Influenza remains a severe global health threat. Despite great efforts in advancing vaccination strategies, there is little understanding of how to treat severe influenza-induced pneumonia in cases where vaccination is ineffective. To develop treatment options for severe influenza, it is vital to understand the immune processes that occur during infection. Here we show the importance of the IL-22/IL-22BP axis in influenza infection. We show that during influenza infection there is a change in the balance of IL-22/IL-22BP with IL-22 increasing at the same time Il22ra2 expression is being reduced. We also identified multiple sources for IL-22BP in the lung with the most predominant being CD45 cells. Next, using Il22ra2−/− mice we demonstrate that a pro-IL-22 signaling environment reduces pulmonary inflammation and vascular leak into the lung as well as lung pathology. The reduced leak into the lung is due to increases in tight junction proteins as we found significant increases in claudin-4 as well as zo-1 and zo-2 both in vivo and in vitro. More importantly, we demonstrate that the therapeutic nature of IL-22 as oropharyngeal administration of IL-22:Fc during infection improved the epithelial barrier and reduced inflammation.

IL-22 activity appears to be tightly controlled in the lung, as neither transgenic overexpression27 nor IL-22 administration22 induce any pathology or inflammation under naive circumstances. This is likely due in part to limited expression of the IL-22 receptor5 and constitutive production of IL-22BP.8,10 Our data demonstrate that Il22ra2 is present during naive conditions, regulating the activity of IL-22. It is produced, mainly, by non-inflammatory (CD45) cells as well as NK cells and macrophages. After infection, Il22ra2 transcription is significantly decreased in most of its cellular sources. Our data is similar to the findings of Ivanov et al.,8 as expression of Il22 increase in response to influenza infection, there is a reduction of Il22ra2. This is during the same time that the IL-22Ra1 is increased on epithelial cells.5,28 These changes allow the lung to become a more permissive environment for IL-22 activity. This has been confirmed by microarray studies in which only 431 genes were differentially regulated after IL-22 treatment in naive mice as opposed to 1231 genes after IL-22 treatment in influenza-infected mice.22

With the exception of rotavirus,29 IL-22 does not alter viral load in other organ systems.30,31 We confirm these observations, as a pro-IL-22 signaling environment in il-22ra2−/− mice had no bearing on influenza burden. Our studies are further supported by findings in the Il22−/− mice, which also had no differences in viral burden.5,6,7 Interestingly, our findings in the Il22ra2−/− mice demonstrate that pulmonary recovery is independent of the viral load of the animal.

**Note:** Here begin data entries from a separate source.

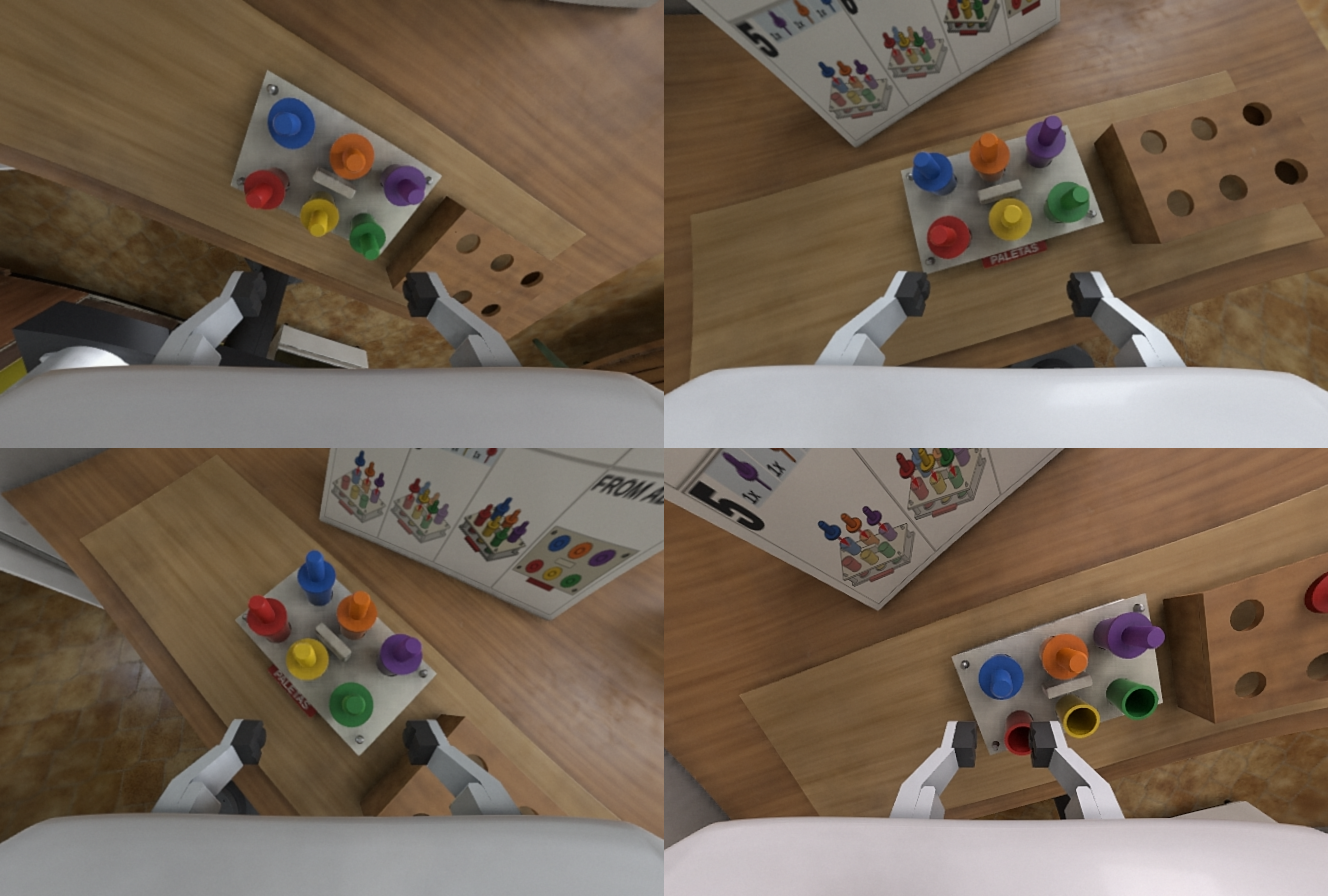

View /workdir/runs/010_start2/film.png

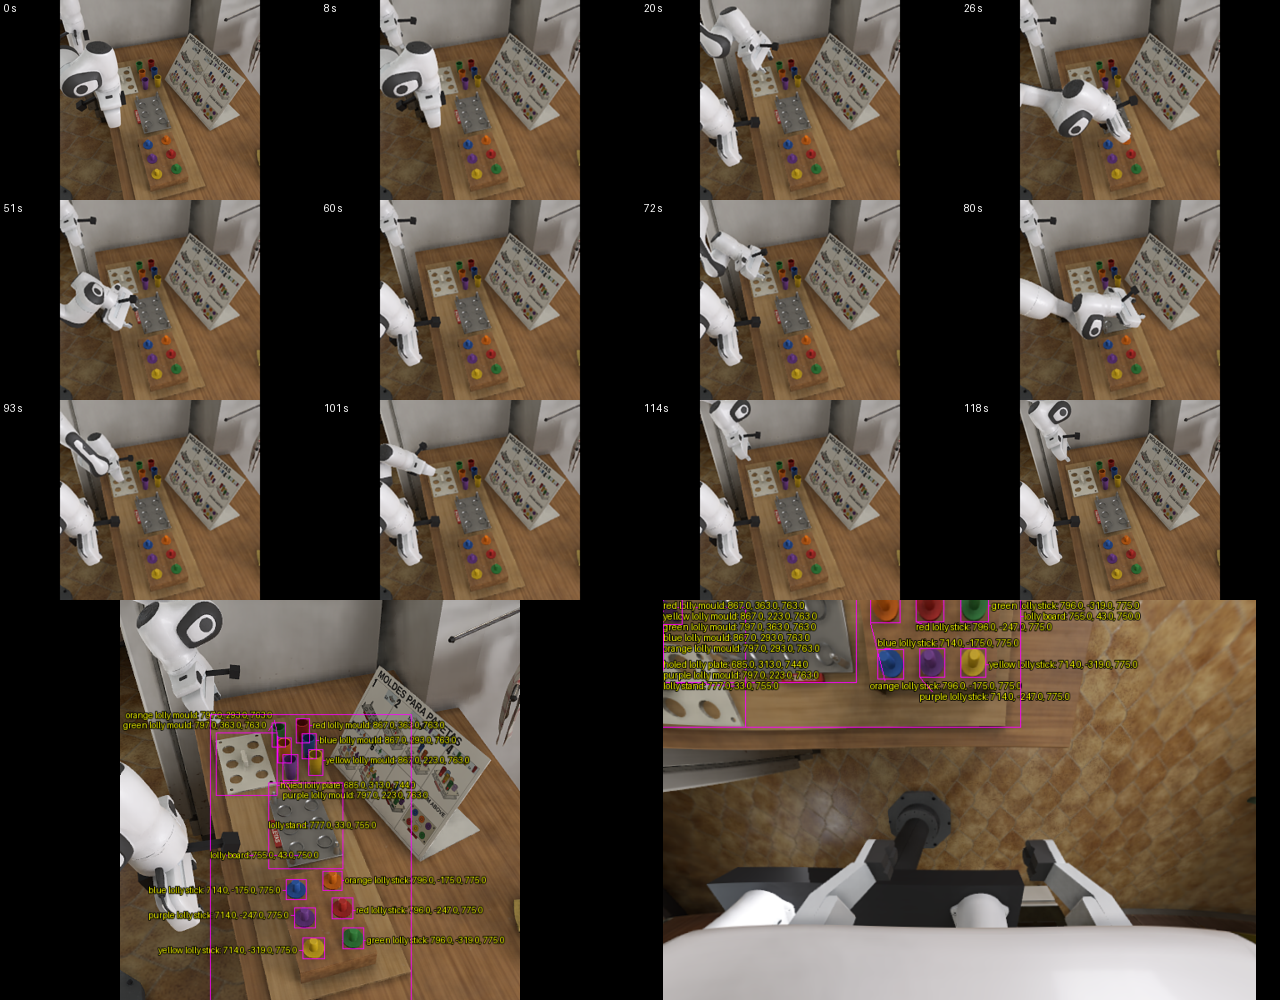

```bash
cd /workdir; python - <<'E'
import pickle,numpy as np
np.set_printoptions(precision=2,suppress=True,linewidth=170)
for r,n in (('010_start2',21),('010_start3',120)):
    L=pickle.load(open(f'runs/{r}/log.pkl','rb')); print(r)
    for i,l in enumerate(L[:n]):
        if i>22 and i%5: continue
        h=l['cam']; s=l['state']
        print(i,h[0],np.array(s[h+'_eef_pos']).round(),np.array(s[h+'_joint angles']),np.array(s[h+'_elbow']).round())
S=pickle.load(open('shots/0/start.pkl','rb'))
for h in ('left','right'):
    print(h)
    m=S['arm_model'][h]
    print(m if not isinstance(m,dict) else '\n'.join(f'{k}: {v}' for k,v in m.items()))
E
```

The decreased inflammation in the Il22ra2−/− mice was somewhat surprising, as Il22−/− mice have no inflammatory phenotype during influenza infection.5,6,7 The effects of IL-22 are dependent on the inflammatory milieu and it has been hypothesized that the evolutionary function of IL-22BP is to act as a rheostat controlling the concentration of IL-22 in the milieu and thus its function.10 We found significantly enhanced expression of IL-6, IL-17, IFNγ, and RANTES in WT mice when compared to Il22ra2−/− mice. Both IL-6 and IL-17 have negative implications in influenza infection. IL-6 is associated with more severe infection32 and clinically worse outcomes.33 Similarly, IL-17 is associated with exacerbated influenza associated pathology34,35,36 While it is unclear if IL-22 reduces IL-17 or IL-6 directly or through a general reduction of inflammation, it is likely that the reduction of these two cytokines is associated with the improved recovery observed in the Il22ra2−/− mice.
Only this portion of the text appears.